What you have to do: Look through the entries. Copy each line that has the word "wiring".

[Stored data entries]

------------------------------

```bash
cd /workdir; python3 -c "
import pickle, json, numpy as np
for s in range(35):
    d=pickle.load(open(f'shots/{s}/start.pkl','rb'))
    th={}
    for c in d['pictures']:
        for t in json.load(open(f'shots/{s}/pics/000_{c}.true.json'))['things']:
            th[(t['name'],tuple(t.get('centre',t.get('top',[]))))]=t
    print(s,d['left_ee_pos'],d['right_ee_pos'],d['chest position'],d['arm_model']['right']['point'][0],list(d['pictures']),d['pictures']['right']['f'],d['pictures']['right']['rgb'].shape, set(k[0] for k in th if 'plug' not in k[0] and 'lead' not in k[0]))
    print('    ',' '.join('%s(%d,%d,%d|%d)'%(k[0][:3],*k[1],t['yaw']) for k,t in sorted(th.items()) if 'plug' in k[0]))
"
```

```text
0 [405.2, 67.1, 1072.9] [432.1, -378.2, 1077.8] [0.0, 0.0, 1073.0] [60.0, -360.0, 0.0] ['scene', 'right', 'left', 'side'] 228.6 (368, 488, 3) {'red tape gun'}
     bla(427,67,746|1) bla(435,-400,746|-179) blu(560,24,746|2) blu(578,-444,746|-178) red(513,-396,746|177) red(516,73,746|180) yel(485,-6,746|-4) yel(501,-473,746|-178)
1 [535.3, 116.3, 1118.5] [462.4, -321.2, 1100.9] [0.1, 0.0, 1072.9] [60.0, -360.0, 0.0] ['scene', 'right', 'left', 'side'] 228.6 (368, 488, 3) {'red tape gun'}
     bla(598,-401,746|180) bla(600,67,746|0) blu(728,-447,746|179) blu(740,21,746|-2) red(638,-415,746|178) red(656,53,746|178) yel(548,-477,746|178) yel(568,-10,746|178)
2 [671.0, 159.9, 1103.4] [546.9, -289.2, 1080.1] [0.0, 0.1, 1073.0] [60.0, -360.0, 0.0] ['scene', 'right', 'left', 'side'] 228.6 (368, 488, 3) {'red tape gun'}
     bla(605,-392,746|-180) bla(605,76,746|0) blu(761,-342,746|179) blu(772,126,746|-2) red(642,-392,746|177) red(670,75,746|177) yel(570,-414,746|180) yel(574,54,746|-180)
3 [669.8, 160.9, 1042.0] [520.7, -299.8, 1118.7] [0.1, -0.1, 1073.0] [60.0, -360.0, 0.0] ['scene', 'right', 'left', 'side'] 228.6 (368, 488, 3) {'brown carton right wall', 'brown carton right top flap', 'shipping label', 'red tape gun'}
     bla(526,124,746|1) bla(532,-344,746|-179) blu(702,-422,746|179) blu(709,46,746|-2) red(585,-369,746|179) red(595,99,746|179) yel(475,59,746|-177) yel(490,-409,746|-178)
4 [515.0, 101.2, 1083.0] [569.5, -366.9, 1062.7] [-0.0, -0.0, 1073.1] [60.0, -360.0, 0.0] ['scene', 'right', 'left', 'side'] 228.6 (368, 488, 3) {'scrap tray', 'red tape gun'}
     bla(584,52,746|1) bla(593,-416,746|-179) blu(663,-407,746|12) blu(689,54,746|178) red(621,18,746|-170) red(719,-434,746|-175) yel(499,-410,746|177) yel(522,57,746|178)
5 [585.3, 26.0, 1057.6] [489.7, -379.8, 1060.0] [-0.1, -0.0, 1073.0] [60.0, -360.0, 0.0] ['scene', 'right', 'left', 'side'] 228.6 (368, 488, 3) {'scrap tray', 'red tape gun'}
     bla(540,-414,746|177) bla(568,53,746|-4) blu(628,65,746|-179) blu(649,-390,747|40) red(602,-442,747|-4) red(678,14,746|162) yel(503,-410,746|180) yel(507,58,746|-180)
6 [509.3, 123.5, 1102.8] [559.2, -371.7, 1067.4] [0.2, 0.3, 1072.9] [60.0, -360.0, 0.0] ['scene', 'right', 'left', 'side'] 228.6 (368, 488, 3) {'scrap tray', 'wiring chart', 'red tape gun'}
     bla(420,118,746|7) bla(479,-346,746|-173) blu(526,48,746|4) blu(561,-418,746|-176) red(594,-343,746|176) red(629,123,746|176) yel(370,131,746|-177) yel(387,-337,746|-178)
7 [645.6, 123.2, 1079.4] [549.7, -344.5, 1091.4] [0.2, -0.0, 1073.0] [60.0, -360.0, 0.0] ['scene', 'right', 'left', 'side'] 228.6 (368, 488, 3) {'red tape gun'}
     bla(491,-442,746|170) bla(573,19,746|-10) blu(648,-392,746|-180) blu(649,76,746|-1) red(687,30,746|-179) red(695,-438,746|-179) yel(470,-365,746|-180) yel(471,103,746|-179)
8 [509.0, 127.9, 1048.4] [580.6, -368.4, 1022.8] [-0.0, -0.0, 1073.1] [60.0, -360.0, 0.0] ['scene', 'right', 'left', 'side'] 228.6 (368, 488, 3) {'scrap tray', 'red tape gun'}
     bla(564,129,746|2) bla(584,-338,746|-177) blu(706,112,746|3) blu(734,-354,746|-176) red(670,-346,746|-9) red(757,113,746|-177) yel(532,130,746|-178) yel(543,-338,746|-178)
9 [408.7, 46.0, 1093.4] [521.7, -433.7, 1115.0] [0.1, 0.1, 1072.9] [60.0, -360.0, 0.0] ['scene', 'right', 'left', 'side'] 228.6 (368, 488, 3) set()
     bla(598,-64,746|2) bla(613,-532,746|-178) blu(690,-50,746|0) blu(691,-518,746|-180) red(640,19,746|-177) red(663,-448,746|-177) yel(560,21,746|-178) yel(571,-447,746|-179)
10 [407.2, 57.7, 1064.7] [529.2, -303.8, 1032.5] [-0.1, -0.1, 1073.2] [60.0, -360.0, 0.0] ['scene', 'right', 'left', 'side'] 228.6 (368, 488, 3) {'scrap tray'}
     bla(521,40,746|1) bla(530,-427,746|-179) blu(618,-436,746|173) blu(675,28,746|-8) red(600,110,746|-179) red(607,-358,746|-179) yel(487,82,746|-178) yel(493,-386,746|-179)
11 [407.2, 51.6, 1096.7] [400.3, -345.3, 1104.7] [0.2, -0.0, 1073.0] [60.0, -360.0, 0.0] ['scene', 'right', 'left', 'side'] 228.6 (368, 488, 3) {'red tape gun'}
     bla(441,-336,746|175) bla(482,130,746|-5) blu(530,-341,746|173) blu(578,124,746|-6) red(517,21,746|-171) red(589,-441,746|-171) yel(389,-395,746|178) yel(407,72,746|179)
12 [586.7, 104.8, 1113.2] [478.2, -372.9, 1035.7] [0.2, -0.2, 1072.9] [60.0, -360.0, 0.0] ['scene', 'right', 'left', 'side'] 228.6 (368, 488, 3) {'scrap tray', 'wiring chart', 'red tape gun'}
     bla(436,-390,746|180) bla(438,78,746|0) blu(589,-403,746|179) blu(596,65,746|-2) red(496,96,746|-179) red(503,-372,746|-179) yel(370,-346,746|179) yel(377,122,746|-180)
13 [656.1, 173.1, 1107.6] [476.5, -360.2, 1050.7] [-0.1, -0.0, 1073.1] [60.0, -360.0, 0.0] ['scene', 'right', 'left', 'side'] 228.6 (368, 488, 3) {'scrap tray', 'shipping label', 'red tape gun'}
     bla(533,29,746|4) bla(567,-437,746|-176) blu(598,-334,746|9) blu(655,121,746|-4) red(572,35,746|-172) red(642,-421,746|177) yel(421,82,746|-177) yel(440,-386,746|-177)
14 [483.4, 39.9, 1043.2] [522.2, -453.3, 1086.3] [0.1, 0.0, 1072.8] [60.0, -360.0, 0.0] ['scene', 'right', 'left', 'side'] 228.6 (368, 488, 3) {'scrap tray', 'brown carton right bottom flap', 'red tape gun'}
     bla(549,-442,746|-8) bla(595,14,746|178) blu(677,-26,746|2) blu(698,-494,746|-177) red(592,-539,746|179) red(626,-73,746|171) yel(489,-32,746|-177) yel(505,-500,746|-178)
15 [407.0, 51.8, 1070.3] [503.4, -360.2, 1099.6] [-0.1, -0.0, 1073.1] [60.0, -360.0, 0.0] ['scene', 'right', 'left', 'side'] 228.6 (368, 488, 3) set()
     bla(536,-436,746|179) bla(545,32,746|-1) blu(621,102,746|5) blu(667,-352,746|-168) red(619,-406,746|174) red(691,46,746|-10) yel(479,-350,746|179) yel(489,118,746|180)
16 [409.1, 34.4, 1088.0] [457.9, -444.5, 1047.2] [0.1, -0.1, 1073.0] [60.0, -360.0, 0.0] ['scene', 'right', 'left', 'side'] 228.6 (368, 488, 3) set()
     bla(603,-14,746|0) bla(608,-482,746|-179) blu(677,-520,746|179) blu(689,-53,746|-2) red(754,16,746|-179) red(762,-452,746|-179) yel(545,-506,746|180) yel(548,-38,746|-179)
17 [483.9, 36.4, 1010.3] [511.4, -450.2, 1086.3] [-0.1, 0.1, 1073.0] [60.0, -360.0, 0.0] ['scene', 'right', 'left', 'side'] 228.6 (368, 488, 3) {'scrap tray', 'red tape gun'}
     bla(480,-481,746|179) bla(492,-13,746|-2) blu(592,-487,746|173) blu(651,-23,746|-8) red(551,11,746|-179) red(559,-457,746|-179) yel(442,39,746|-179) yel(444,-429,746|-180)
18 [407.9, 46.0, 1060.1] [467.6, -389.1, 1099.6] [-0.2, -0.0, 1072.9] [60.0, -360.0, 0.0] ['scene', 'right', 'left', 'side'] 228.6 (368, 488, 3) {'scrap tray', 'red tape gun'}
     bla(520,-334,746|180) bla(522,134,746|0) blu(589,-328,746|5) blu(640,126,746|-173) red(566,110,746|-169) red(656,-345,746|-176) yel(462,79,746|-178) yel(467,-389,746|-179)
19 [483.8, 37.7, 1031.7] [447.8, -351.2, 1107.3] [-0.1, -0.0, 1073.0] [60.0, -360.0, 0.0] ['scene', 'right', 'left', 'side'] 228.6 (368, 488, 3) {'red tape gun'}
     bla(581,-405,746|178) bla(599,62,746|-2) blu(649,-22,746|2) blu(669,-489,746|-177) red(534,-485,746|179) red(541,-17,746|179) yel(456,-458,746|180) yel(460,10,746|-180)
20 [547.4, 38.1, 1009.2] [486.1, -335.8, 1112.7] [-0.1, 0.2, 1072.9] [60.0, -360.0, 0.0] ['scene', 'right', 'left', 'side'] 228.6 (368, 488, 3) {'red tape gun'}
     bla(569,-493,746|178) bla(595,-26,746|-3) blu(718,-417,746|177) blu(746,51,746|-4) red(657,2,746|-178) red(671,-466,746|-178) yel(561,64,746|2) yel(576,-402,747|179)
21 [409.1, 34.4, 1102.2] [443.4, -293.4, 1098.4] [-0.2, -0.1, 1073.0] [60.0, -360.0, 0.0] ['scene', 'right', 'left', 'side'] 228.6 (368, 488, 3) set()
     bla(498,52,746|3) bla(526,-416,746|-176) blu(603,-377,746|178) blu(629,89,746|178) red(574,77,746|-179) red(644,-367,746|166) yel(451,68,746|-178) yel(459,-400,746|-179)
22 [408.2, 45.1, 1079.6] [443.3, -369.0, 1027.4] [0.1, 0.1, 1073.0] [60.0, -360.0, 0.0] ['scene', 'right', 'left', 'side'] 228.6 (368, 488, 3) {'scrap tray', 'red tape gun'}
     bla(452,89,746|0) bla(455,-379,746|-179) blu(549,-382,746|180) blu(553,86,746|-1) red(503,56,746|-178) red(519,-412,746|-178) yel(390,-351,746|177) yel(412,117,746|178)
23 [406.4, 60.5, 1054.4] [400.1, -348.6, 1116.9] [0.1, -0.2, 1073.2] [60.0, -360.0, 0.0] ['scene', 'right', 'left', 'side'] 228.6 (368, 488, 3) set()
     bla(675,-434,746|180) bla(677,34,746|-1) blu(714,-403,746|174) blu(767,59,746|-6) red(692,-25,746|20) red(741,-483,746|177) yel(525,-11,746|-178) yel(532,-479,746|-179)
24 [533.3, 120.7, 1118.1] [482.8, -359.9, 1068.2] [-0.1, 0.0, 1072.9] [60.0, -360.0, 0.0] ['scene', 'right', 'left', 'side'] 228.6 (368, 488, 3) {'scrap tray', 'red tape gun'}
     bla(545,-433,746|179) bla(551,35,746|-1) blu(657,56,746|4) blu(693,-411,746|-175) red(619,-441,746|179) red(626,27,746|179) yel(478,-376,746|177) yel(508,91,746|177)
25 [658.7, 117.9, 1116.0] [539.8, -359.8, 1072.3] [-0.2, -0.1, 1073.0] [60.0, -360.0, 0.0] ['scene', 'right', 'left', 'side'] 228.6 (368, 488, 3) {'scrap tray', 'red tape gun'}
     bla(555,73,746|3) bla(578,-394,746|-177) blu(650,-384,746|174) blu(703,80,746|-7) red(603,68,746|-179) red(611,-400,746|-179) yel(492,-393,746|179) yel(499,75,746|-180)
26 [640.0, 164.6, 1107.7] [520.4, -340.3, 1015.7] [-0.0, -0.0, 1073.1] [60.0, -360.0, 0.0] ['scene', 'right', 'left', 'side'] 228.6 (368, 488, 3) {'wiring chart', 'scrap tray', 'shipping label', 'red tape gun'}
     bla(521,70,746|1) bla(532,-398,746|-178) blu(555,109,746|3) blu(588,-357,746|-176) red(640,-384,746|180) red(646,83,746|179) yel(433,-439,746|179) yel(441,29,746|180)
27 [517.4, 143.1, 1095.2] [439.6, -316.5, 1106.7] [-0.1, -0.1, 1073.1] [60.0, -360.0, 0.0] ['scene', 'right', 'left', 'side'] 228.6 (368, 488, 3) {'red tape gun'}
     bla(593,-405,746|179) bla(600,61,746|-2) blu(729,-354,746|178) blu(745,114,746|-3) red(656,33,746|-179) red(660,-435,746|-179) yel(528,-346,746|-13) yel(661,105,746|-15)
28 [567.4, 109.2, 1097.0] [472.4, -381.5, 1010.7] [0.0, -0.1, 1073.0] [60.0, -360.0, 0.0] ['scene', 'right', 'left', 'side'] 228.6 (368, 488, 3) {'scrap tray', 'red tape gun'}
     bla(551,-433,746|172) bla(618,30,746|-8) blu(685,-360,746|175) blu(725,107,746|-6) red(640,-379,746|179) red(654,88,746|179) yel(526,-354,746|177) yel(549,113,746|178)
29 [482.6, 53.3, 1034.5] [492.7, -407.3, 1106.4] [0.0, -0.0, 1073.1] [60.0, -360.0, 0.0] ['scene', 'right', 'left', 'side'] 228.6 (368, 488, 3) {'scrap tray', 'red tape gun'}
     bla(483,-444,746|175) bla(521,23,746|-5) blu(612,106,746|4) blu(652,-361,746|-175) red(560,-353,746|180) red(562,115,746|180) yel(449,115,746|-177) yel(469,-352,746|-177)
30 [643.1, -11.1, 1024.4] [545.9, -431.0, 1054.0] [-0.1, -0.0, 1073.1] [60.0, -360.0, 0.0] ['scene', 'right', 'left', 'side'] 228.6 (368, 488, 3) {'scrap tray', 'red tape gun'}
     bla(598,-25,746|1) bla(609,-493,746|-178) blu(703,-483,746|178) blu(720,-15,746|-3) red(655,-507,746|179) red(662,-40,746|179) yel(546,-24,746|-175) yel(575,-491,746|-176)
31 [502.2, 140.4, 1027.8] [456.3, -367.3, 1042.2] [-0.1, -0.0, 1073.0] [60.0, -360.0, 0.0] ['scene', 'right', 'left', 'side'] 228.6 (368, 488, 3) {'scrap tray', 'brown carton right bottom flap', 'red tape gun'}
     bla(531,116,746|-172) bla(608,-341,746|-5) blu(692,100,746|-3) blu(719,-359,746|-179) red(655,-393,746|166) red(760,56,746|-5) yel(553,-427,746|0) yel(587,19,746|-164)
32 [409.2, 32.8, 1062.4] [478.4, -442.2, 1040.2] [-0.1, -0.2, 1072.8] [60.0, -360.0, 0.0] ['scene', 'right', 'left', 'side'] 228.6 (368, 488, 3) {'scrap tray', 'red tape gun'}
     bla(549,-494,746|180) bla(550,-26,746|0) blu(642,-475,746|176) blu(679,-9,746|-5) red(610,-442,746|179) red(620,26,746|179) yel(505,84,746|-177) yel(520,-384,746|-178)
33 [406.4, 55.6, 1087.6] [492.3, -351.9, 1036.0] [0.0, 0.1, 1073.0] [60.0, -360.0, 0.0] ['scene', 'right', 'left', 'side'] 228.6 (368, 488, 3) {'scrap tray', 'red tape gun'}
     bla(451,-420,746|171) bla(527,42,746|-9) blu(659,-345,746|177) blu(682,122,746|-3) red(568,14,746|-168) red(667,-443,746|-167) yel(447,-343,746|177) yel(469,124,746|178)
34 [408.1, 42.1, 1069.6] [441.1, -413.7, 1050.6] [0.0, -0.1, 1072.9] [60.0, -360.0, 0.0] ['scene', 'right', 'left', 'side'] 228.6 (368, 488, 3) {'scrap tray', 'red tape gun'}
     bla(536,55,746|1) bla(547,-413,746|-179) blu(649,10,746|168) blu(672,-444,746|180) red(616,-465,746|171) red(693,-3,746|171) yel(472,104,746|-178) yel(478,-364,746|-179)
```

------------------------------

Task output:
6 [509.3, 123.5, 1102.8] [559.2, -371.7, 1067.4] [0.2, 0.3, 1072.9] [60.0, -360.0, 0.0] ['scene', 'right', 'left', 'side'] 228.6 (368, 488, 3) {'scrap tray', 'wiring chart', 'red tape gun'}
12 [586.7, 104.8, 1113.2] [478.2, -372.9, 1035.7] [0.2, -0.2, 1072.9] [60.0, -360.0, 0.0] ['scene', 'right', 'left', 'side'] 228.6 (368, 488, 3) {'scrap tray', 'wiring chart', 'red tape gun'}
26 [640.0, 164.6, 1107.7] [520.4, -340.3, 1015.7] [-0.0, -0.0, 1073.1] [60.0, -360.0, 0.0] ['scene', 'right', 'left', 'side'] 228.6 (368, 488, 3) {'wiring chart', 'scrap tray', 'shipping label', 'red tape gun'}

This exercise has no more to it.